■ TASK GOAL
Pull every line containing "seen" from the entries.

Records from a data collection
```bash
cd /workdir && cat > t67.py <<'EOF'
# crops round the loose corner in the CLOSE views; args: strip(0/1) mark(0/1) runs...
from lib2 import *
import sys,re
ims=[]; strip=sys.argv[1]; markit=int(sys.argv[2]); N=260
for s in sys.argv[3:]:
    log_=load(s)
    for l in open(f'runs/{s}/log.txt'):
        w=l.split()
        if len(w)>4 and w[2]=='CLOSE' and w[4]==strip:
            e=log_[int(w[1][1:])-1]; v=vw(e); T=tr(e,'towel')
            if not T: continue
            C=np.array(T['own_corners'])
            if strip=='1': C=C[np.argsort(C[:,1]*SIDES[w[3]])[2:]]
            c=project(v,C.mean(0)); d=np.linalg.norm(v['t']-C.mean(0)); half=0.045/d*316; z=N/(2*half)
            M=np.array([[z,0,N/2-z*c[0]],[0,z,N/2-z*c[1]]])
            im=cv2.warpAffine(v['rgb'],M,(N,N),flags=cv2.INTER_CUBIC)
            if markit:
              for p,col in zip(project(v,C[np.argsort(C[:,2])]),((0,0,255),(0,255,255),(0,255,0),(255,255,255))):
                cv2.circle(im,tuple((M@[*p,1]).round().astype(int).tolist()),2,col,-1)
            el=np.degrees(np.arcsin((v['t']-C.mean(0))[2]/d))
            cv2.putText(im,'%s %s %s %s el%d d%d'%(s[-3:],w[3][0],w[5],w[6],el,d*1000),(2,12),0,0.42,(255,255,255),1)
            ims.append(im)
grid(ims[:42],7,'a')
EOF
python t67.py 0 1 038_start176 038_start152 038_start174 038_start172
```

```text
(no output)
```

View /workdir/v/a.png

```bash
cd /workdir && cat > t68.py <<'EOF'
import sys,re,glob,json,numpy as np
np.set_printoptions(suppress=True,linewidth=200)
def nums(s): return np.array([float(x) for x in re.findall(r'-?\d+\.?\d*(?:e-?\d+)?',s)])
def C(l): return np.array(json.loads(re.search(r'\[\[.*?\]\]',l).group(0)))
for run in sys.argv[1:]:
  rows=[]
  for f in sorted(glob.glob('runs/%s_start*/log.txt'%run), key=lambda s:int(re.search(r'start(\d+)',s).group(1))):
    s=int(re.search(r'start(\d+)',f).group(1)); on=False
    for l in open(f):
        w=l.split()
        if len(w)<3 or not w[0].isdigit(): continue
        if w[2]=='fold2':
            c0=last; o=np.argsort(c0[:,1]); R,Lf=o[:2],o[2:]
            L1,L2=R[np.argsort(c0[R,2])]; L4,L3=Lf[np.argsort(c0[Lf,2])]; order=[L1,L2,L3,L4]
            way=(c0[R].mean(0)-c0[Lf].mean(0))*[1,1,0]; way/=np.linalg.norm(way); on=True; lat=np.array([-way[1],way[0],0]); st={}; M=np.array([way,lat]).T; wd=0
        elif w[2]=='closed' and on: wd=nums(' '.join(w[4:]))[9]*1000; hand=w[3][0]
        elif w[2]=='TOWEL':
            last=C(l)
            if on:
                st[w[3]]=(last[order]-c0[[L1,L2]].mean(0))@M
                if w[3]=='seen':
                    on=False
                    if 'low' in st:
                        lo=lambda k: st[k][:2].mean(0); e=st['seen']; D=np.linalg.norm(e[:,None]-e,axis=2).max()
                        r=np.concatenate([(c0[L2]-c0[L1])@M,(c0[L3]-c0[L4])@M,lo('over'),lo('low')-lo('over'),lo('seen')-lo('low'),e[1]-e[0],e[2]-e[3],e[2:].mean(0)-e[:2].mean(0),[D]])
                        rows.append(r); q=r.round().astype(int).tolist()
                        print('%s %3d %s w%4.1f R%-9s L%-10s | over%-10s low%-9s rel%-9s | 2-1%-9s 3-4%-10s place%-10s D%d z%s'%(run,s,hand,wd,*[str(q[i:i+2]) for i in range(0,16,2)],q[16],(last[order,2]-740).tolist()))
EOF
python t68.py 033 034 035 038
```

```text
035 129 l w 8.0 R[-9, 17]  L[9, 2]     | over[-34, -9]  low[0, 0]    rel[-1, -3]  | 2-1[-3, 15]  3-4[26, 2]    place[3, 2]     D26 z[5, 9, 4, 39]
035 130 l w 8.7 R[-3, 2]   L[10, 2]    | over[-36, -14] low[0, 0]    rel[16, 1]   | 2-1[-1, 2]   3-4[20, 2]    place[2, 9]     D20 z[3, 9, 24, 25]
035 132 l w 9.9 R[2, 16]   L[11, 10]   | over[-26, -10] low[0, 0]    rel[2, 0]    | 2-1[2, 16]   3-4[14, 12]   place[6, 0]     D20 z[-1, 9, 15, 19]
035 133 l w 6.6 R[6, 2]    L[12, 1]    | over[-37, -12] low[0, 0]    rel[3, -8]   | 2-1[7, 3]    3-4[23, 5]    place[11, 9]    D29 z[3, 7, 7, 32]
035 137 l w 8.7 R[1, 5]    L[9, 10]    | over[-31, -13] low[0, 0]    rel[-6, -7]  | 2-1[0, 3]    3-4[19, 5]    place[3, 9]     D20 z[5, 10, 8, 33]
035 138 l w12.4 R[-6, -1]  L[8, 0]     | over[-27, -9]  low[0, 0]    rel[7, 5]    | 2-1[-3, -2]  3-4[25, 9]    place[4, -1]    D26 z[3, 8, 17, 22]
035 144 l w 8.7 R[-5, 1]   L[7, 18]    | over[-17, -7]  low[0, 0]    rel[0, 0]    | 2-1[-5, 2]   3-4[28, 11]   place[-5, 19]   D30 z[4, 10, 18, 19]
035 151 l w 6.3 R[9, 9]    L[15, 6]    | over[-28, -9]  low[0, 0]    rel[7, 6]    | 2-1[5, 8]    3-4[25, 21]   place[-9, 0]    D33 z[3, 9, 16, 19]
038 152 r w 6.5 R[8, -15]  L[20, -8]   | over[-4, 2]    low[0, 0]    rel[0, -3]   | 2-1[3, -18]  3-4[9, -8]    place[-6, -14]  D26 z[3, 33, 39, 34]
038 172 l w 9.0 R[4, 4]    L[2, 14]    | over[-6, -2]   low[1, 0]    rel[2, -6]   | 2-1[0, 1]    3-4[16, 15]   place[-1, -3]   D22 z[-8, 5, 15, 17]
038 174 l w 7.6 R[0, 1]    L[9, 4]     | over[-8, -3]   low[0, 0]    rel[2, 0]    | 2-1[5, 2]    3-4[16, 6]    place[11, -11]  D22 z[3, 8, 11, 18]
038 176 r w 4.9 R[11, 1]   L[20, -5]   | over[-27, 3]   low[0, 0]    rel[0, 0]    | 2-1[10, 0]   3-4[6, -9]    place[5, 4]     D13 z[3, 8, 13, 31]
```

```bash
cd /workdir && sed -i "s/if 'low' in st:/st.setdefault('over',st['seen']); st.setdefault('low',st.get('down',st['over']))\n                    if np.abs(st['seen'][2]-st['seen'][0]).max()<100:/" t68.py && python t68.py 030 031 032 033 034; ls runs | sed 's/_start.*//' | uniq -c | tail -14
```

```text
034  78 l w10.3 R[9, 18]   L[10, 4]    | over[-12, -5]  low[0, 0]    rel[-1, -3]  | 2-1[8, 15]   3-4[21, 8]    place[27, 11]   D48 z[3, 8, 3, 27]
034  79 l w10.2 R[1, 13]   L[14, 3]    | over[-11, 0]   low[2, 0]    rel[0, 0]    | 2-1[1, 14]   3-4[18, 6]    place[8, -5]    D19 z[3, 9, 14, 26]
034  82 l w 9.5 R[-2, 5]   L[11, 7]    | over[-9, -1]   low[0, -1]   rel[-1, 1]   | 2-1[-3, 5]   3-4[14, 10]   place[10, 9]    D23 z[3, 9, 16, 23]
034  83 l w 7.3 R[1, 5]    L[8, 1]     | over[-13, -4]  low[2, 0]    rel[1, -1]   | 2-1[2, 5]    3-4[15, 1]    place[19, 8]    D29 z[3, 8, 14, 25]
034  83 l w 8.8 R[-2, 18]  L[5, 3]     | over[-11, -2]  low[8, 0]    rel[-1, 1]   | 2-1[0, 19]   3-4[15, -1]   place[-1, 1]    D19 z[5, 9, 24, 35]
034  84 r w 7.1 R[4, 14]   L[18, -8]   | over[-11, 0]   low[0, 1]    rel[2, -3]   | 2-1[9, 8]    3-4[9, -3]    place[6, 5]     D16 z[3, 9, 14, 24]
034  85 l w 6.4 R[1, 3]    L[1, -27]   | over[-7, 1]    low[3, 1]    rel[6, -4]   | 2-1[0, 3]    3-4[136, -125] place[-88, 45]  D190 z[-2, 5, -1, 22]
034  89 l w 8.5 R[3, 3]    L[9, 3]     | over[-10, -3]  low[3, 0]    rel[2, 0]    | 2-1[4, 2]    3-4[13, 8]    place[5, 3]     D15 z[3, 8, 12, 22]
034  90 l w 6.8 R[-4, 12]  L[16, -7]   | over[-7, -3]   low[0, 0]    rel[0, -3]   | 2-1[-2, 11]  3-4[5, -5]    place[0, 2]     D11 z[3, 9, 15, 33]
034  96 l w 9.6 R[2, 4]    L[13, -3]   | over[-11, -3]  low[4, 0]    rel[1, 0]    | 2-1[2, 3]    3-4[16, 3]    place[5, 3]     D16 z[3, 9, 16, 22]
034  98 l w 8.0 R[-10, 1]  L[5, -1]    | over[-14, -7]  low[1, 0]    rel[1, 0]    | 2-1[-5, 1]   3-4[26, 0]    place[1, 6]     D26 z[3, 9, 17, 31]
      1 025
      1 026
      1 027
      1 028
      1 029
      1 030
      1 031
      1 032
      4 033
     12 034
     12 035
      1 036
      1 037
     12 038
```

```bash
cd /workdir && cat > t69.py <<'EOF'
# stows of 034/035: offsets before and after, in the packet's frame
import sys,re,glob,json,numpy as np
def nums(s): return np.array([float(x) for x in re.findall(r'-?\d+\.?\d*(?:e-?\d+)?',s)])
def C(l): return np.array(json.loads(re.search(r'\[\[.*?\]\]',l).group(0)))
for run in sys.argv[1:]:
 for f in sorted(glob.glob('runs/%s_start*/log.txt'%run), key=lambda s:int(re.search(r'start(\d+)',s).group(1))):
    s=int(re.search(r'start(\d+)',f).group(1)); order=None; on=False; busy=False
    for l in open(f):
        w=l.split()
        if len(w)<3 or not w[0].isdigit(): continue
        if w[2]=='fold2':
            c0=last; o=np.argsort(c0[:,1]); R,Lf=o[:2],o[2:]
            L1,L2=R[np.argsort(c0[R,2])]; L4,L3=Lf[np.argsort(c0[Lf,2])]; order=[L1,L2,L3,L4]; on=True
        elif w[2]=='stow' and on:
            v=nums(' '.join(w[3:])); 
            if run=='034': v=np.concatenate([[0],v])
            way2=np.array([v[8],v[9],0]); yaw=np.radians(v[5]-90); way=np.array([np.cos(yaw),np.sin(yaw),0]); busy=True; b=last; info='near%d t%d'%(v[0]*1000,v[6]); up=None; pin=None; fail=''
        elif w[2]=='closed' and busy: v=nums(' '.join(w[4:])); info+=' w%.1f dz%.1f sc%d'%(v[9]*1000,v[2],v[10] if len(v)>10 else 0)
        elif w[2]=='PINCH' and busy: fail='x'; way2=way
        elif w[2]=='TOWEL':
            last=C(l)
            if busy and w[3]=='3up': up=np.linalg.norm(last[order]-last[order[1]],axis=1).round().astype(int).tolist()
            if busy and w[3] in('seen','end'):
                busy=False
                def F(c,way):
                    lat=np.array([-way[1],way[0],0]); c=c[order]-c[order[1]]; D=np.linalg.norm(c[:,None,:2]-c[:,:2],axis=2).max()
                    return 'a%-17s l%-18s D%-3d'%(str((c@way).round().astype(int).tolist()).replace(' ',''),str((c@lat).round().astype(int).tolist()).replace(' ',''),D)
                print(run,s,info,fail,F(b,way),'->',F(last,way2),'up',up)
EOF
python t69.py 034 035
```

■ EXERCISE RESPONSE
                if w[3]=='seen':
                        lo=lambda k: st[k][:2].mean(0); e=st['seen']; D=np.linalg.norm(e[:,None]-e,axis=2).max()
                        r=np.concatenate([(c0[L2]-c0[L1])@M,(c0[L3]-c0[L4])@M,lo('over'),lo('low')-lo('over'),lo('seen')-lo('low'),e[1]-e[0],e[2]-e[3],e[2:].mean(0)-e[:2].mean(0),[D]])
cd /workdir && sed -i "s/if 'low' in st:/st.setdefault('over',st['seen']); st.setdefault('low',st.get('down',st['over']))\n                    if np.abs(st['seen'][2]-st['seen'][0]).max()<100:/" t68.py && python t68.py 030 031 032 033 034; ls runs | sed 's/_start.*//' | uniq -c | tail -14
            if busy and w[3] in('seen','end'):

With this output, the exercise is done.